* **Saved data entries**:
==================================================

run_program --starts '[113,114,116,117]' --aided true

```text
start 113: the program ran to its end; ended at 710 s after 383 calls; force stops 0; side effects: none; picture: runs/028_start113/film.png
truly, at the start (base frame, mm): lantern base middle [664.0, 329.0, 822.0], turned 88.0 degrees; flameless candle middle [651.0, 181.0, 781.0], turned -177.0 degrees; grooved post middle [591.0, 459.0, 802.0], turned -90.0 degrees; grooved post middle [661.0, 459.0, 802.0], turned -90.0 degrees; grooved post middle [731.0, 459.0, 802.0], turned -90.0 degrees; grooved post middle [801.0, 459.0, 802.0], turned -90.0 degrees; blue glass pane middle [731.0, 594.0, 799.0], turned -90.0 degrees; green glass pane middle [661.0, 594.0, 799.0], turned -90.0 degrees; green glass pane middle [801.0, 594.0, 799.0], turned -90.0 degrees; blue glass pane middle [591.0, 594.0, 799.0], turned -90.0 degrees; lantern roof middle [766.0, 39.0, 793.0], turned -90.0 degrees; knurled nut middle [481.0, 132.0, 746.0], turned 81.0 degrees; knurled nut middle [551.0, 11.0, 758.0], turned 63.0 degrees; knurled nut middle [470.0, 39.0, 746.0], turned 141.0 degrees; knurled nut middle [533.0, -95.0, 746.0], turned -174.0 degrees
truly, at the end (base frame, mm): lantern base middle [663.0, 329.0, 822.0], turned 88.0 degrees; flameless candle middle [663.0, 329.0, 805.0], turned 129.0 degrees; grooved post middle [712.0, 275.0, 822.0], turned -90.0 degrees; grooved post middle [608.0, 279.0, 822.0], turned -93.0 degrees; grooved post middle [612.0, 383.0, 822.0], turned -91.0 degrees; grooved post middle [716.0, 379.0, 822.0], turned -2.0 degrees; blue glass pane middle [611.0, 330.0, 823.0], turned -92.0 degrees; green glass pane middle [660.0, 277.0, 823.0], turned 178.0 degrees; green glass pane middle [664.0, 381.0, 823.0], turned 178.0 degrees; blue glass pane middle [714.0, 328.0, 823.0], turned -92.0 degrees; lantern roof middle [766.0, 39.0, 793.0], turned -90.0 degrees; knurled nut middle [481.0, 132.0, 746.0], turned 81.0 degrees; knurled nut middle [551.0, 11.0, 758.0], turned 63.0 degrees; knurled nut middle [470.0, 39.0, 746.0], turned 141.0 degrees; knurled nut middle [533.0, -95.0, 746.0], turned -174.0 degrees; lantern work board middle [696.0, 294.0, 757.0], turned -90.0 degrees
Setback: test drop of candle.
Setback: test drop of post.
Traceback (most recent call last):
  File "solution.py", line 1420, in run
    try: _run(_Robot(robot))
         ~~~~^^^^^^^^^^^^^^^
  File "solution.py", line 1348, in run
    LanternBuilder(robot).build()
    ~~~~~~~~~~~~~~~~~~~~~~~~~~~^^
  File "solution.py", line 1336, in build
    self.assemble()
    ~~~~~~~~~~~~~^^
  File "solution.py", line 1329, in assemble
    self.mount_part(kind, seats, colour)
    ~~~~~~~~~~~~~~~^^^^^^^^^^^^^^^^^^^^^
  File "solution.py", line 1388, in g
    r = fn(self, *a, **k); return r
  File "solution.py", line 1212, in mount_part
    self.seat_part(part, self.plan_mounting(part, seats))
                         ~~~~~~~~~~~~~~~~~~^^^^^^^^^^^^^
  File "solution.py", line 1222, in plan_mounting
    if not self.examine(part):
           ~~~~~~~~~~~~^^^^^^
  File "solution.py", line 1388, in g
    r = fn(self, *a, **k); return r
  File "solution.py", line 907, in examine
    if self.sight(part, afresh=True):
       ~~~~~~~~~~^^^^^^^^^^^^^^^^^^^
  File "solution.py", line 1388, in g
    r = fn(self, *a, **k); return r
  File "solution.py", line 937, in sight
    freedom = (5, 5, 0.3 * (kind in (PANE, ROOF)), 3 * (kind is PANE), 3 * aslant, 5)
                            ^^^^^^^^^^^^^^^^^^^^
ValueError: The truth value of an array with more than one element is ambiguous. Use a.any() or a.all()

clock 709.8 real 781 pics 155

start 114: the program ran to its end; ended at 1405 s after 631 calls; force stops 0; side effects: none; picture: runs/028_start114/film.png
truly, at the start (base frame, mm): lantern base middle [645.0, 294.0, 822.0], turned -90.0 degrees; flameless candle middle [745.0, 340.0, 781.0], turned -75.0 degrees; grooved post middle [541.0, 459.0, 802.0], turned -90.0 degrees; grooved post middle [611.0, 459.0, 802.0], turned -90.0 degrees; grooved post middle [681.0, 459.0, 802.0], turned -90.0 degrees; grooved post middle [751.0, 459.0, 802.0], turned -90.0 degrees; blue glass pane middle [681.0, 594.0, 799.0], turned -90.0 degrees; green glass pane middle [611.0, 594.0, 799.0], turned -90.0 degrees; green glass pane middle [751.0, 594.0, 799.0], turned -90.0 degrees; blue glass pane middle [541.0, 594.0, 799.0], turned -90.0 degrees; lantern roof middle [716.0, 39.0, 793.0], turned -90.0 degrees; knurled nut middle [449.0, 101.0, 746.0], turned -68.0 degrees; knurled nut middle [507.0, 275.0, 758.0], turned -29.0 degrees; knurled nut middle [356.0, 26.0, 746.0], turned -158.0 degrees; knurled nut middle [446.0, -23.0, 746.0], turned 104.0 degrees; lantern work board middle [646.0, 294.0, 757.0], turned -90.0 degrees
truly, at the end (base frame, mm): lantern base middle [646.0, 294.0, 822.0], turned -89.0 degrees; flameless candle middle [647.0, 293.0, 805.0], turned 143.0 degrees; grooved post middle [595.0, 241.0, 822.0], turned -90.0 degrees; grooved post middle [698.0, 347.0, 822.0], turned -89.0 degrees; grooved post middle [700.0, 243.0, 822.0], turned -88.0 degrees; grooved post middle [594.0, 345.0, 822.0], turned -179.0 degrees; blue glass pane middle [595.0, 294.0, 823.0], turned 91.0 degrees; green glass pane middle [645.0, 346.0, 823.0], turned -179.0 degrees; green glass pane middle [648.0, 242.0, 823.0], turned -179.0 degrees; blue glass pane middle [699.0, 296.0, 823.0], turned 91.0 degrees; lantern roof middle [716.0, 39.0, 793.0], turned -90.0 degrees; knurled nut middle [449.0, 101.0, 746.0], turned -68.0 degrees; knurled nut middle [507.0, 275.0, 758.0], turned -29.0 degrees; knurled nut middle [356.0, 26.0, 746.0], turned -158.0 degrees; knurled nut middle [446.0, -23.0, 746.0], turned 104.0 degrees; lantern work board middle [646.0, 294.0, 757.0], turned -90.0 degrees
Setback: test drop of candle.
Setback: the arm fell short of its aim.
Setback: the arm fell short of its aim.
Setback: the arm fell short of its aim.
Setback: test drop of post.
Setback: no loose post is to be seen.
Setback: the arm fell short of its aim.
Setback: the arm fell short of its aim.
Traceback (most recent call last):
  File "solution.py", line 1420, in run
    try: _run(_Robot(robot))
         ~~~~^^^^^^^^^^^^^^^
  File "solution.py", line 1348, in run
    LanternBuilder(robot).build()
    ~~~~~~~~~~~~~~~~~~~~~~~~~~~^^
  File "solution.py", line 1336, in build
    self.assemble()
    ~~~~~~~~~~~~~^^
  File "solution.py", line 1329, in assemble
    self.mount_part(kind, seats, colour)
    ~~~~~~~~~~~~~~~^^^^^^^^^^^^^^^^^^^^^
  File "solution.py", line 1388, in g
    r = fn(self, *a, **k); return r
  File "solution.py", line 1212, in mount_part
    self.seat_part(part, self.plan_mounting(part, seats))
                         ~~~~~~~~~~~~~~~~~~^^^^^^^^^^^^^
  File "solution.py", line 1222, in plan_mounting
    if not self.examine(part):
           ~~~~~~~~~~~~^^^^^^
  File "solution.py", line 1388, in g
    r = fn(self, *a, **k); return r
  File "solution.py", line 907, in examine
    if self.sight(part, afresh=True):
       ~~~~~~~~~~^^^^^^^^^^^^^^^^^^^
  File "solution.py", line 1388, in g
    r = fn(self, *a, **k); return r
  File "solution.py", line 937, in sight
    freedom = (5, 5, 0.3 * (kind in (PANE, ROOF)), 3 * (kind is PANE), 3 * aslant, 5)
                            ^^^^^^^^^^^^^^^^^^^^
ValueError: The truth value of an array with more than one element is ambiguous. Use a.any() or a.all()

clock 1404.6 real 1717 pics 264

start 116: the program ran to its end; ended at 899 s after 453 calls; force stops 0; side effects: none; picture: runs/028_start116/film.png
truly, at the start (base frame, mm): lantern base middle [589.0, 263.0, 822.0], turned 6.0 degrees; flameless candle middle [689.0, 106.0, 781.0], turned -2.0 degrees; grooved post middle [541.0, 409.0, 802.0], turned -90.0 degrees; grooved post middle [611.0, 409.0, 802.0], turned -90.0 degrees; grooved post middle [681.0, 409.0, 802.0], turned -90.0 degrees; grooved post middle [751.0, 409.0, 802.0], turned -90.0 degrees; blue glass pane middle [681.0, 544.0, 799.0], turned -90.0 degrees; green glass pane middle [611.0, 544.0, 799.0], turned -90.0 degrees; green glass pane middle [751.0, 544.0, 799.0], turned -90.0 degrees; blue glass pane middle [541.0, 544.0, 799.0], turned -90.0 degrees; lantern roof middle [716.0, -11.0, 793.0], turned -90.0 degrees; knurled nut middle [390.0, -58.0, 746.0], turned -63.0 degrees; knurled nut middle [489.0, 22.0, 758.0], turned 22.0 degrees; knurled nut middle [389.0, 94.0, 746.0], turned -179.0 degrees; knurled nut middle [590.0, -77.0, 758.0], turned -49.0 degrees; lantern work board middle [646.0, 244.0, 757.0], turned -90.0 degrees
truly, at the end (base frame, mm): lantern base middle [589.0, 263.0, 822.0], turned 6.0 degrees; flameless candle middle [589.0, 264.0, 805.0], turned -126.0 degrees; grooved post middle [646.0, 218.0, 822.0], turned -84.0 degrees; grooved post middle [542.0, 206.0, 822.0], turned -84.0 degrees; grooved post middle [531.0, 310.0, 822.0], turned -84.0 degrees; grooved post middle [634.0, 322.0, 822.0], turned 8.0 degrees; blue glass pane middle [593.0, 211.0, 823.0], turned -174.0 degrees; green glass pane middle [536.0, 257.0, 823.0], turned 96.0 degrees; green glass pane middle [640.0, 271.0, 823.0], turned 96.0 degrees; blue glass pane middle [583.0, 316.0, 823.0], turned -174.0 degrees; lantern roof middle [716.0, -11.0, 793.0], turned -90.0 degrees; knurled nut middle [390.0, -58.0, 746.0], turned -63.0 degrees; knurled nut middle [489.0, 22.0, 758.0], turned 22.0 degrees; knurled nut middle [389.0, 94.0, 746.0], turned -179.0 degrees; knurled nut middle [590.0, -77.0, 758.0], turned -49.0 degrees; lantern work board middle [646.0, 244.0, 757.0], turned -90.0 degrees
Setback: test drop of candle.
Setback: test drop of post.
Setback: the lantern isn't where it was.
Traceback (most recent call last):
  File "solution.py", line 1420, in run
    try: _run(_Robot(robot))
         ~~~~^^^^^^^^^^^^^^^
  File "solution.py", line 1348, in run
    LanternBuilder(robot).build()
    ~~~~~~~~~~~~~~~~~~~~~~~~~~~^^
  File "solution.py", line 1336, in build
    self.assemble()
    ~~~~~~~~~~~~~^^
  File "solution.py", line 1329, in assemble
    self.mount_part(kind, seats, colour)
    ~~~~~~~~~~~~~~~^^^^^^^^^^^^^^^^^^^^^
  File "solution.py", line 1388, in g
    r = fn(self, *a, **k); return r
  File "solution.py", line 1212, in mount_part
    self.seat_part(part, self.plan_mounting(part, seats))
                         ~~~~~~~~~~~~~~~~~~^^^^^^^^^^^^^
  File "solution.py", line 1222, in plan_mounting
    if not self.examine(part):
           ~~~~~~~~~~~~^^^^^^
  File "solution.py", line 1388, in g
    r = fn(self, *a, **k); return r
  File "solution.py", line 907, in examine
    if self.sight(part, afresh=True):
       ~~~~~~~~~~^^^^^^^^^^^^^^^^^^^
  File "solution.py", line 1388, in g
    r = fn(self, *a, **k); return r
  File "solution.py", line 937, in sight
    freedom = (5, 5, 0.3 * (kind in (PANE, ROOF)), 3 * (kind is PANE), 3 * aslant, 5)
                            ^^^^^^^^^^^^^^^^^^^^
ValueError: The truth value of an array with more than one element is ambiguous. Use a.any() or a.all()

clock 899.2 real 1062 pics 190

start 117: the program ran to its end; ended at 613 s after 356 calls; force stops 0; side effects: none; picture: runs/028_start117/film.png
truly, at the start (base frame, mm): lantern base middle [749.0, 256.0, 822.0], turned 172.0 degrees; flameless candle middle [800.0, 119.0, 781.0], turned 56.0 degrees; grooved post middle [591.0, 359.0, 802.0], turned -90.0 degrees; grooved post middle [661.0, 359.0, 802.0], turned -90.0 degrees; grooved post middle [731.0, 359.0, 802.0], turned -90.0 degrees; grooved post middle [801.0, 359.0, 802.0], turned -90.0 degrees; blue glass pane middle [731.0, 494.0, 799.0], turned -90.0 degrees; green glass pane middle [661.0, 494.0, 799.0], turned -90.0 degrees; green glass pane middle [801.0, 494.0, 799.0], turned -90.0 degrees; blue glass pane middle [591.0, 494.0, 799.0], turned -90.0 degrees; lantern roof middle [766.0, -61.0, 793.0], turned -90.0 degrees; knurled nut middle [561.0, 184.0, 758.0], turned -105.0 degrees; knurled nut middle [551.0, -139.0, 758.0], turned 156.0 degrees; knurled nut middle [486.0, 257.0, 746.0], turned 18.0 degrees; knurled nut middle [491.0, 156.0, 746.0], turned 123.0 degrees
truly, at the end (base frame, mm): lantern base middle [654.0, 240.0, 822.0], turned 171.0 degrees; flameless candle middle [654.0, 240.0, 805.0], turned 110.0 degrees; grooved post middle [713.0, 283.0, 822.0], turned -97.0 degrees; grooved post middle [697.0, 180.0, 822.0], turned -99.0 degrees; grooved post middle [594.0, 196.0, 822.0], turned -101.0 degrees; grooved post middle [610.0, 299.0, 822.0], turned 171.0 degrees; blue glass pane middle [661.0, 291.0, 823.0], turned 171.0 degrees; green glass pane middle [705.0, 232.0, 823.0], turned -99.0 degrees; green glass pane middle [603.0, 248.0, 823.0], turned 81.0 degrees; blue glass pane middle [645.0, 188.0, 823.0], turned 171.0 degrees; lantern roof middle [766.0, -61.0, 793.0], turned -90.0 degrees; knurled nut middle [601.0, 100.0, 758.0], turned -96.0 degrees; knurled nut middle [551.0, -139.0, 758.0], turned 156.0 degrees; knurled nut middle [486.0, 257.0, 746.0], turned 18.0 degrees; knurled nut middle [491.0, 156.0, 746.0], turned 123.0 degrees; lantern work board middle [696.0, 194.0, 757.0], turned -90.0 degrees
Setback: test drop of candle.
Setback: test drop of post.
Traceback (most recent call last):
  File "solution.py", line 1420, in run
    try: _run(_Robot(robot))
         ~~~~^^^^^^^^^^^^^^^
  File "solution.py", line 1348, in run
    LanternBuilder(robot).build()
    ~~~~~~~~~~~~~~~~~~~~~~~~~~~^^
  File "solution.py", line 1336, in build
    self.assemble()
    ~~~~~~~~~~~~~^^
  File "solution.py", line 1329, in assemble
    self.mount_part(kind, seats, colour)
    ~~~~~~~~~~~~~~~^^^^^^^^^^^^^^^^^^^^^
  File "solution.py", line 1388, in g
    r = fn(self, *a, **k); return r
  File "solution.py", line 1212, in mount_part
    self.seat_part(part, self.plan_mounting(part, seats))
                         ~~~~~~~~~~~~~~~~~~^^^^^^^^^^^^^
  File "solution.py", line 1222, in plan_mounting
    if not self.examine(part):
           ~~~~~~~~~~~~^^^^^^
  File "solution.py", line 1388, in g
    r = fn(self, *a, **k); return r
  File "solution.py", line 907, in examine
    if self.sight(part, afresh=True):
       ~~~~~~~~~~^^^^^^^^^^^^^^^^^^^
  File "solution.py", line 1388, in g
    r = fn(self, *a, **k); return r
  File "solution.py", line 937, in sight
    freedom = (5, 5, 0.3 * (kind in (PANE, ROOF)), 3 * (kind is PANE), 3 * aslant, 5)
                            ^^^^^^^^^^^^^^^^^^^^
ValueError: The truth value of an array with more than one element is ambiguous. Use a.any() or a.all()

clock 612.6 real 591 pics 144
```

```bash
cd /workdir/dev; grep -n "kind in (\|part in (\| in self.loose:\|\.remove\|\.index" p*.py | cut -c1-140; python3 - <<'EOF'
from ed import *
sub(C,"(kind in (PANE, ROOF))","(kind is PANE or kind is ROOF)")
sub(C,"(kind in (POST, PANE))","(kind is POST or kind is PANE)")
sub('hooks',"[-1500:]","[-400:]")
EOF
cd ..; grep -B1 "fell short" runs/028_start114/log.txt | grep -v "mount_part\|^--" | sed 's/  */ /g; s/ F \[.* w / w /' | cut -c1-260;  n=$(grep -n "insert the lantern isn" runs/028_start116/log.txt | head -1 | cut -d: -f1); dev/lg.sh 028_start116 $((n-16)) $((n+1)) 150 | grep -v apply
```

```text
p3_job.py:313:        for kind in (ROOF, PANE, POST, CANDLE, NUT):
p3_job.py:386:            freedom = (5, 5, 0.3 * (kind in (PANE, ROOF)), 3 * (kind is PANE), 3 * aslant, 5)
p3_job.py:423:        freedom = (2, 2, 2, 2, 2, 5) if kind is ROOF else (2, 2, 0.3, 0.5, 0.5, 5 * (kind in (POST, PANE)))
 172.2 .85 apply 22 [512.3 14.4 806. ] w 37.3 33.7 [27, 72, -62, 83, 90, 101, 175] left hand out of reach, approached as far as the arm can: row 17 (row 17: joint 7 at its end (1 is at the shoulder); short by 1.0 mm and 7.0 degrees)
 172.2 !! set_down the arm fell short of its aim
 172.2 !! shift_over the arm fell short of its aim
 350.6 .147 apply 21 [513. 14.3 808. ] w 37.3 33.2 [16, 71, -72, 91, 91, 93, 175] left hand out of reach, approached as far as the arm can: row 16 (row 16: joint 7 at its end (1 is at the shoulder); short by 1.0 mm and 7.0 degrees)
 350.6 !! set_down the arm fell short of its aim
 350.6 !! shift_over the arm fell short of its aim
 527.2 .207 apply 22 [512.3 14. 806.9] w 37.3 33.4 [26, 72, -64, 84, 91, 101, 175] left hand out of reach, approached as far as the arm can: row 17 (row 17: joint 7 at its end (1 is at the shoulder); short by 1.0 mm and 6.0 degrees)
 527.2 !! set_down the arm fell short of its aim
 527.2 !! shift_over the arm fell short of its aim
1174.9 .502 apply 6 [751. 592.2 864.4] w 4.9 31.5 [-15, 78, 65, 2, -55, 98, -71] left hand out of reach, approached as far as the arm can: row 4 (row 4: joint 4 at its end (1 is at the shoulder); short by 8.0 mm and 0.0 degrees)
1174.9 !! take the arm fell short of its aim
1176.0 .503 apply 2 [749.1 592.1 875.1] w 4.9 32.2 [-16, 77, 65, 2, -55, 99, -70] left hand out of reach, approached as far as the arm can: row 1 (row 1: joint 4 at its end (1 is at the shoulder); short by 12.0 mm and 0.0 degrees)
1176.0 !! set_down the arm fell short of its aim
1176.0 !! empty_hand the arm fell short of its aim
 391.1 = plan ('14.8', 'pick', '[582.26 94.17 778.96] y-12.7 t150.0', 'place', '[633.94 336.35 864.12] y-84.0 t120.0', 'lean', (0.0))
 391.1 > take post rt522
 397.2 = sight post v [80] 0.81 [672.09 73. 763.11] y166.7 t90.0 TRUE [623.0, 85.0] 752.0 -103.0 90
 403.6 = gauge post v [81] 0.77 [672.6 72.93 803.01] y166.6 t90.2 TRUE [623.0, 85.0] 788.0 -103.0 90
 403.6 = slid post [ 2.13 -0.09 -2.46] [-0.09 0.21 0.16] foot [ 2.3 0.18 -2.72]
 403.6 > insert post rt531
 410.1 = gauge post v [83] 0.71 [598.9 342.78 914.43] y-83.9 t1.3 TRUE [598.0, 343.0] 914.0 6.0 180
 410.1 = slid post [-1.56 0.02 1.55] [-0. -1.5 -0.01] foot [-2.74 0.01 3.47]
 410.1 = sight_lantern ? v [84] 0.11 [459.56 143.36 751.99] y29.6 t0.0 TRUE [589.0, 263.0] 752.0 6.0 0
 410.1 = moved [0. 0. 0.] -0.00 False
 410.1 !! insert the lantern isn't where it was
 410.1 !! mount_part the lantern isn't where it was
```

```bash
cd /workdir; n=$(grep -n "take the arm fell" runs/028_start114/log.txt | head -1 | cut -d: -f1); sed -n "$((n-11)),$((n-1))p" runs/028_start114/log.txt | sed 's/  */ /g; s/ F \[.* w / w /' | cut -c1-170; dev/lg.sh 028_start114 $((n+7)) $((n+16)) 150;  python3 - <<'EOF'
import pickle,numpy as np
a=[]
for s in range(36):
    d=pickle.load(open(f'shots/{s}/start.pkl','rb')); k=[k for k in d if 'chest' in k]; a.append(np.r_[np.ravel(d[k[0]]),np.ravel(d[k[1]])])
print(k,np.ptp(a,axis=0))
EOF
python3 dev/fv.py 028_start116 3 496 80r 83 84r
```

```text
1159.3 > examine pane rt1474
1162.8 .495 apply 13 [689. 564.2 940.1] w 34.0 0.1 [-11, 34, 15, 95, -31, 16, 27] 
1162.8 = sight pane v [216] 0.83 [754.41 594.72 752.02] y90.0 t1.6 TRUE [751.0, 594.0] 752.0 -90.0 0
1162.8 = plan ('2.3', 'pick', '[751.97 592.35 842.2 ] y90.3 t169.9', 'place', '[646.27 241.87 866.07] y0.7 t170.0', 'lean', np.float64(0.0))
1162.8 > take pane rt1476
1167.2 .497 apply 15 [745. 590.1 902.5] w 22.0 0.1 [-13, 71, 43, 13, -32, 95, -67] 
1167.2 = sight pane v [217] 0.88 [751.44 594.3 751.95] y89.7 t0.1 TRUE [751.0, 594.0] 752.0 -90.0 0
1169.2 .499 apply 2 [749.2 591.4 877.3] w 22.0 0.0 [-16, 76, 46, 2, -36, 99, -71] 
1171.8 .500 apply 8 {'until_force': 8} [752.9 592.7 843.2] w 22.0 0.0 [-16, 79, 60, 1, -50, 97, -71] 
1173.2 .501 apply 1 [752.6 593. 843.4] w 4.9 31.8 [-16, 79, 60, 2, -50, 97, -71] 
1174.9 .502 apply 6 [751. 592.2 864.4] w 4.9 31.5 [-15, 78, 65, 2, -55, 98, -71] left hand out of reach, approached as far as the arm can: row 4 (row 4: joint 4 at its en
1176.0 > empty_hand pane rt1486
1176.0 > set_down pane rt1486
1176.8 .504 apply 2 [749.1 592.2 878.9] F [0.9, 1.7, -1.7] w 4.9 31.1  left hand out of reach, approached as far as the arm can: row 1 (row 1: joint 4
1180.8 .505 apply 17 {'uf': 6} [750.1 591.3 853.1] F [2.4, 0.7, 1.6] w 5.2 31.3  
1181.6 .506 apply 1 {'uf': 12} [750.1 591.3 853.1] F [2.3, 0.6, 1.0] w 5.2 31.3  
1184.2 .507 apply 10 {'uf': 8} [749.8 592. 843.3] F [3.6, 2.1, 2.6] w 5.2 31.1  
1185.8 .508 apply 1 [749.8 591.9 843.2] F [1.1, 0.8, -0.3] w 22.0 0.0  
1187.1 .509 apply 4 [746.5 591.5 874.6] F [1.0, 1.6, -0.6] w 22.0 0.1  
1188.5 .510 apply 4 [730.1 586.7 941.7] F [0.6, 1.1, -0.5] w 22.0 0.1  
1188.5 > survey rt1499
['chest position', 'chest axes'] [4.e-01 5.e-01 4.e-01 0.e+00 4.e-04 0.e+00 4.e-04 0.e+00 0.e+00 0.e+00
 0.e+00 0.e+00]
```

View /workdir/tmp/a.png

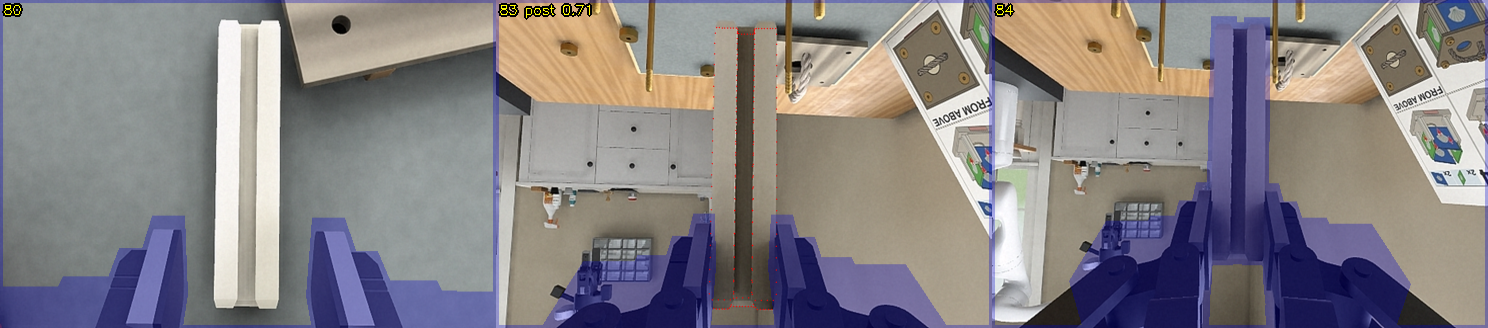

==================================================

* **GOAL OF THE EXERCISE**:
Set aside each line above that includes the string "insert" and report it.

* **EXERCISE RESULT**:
cd ..; grep -B1 "fell short" runs/028_start114/log.txt | grep -v "mount_part\|^--" | sed 's/  */ /g; s/ F \[.* w / w /' | cut -c1-260;  n=$(grep -n "insert the lantern isn" runs/028_start116/log.txt | head -1 | cut -d: -f1); dev/lg.sh 028_start116 $((n-16)) $((n+1)) 150 | grep -v apply
 403.6 > insert post rt531
 410.1 !! insert the lantern isn't where it was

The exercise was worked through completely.